McDonald’s Franchisee Groups Propose 15-Point Bill of Rights Preserving Owner Autonomy
McDonald's franchisee groups have prepared a 15-point Franchisee Bill of Rights to protect owner autonomy, including local control over menu pricing, with implications for store operations and workers.

Independent franchisee groups, including the National Owners Association, have prepared a 15-point Franchisee Bill of Rights that seeks to preserve owner autonomy and clarify the obligations between franchisor and franchisee. Central to the proposal is the right for local owners to set menu pricing, a move that pushes operational control back toward individual restaurants.
The document emphasizes preserving decision-making authority at the owner level and aims to draw clearer lines about responsibilities and limits on corporate mandates. Franchisees framed the initiative around autonomy, arguing that local market conditions should guide pricing and other on-the-ground decisions. The proposal arrives amid ongoing debates in franchised restaurant systems about how much control should rest with corporate headquarters versus individual operators.
For employees and hourly workers, the issues in the bill could translate into meaningful workplace effects. Local pricing authority can affect store revenue, which in turn influences staffing levels, scheduling flexibility, hours worked, and managers' ability to fund training or overtime. When owners can set prices that better match local demand and costs, they may avoid cutting labor hours to preserve margins. Conversely, uneven pricing across markets could complicate district-level staffing models and regional wage strategies.
The proposals also aim to clarify franchisor and franchisee obligations, which has implications for who pays for technology platforms, equipment upgrades, food-safety compliance and other operational costs. Responsibility for those costs affects franchisee cash flow and their capacity to maintain payroll and invest in employee-facing improvements. Greater clarity could reduce disputes that distract managers and general managers from day-to-day operations and workforce management.
The National Owners Association and other independent owners are positioning the bill as a framework for future negotiations with McDonald's corporate leadership. How McDonald's responds will determine whether the Franchisee Bill of Rights becomes a negotiated set of operating principles, influences franchise agreements, or remains a statement of priorities by owner groups. Any shift in the balance of control could also influence franchise recruitment, store investment decisions, and regional labor practices.

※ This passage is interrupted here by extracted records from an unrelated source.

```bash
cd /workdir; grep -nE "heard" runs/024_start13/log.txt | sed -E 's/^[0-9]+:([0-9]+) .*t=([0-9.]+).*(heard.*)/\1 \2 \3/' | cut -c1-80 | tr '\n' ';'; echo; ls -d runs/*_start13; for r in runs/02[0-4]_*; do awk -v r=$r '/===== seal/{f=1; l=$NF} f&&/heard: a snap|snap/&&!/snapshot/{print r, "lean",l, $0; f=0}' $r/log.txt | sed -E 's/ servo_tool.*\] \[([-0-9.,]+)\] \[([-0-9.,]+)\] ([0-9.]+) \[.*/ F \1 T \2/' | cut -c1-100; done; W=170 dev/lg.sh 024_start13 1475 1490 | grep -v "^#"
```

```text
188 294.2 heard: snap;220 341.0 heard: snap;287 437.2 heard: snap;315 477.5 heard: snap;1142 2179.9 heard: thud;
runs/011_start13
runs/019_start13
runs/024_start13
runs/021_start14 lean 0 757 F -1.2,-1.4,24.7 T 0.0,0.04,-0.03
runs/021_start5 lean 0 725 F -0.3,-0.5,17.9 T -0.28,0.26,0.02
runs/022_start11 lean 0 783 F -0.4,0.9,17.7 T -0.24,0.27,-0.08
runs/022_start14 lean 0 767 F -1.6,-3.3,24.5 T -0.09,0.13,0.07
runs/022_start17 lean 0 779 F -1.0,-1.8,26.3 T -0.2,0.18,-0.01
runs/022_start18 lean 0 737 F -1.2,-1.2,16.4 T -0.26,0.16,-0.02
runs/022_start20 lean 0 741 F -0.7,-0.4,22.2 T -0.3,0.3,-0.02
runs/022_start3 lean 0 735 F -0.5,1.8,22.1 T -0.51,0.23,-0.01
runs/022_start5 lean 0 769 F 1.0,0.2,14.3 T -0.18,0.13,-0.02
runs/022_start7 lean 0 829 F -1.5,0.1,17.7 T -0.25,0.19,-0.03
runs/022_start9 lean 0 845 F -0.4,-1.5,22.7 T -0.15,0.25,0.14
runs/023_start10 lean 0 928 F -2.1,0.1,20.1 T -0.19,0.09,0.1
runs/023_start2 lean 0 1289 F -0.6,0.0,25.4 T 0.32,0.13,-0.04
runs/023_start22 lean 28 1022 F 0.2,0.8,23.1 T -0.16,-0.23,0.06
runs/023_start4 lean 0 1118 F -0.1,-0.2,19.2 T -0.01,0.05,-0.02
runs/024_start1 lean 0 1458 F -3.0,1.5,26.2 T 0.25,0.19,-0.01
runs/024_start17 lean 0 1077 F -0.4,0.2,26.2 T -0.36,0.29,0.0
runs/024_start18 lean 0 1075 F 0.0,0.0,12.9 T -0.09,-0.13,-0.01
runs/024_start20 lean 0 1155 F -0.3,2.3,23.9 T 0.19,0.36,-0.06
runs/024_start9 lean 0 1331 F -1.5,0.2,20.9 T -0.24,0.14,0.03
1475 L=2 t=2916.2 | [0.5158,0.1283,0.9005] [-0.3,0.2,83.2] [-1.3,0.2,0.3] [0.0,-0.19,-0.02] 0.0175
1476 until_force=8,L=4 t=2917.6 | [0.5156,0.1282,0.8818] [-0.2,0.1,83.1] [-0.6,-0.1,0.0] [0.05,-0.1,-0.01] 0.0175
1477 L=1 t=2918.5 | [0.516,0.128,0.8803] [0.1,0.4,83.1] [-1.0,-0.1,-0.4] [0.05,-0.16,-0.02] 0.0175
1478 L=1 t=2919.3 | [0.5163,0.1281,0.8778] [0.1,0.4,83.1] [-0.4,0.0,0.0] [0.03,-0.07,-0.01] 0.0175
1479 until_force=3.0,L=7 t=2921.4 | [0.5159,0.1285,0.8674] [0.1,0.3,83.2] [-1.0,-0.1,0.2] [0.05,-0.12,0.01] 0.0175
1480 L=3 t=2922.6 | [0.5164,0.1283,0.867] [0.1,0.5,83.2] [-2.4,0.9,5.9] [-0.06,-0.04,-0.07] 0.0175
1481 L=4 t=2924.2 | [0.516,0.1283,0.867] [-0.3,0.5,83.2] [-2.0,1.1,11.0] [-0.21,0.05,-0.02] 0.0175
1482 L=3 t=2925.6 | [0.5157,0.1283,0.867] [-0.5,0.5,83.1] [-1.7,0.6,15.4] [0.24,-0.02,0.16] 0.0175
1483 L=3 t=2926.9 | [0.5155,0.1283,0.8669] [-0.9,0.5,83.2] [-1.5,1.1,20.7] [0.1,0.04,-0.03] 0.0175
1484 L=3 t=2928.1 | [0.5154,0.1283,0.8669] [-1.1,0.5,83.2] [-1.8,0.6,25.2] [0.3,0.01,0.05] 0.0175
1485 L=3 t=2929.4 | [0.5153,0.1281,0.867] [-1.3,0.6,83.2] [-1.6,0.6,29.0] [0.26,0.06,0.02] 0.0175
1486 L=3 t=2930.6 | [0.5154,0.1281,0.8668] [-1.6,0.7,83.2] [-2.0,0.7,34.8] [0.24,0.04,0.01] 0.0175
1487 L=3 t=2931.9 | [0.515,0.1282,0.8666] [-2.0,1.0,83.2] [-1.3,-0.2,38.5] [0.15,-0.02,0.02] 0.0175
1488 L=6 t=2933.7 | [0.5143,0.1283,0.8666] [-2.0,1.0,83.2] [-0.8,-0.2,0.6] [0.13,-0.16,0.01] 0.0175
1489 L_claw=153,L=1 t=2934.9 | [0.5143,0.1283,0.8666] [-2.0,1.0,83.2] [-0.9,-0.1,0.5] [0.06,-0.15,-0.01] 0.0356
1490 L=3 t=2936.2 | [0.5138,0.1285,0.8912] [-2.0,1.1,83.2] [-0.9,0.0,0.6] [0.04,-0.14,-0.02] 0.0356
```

For workers and managers at local McDonald's restaurants, the stakes are practical: who sets prices, who funds upgrades, and who ultimately makes tradeoffs between labor and other costs. Monitor communications from your local owner and corporate announcements to see whether the proposal leads to new agreements or operational changes in your market. The next steps will shape bargaining dynamics between owners and corporate leadership and could have downstream effects on scheduling, staffing and store-level investment.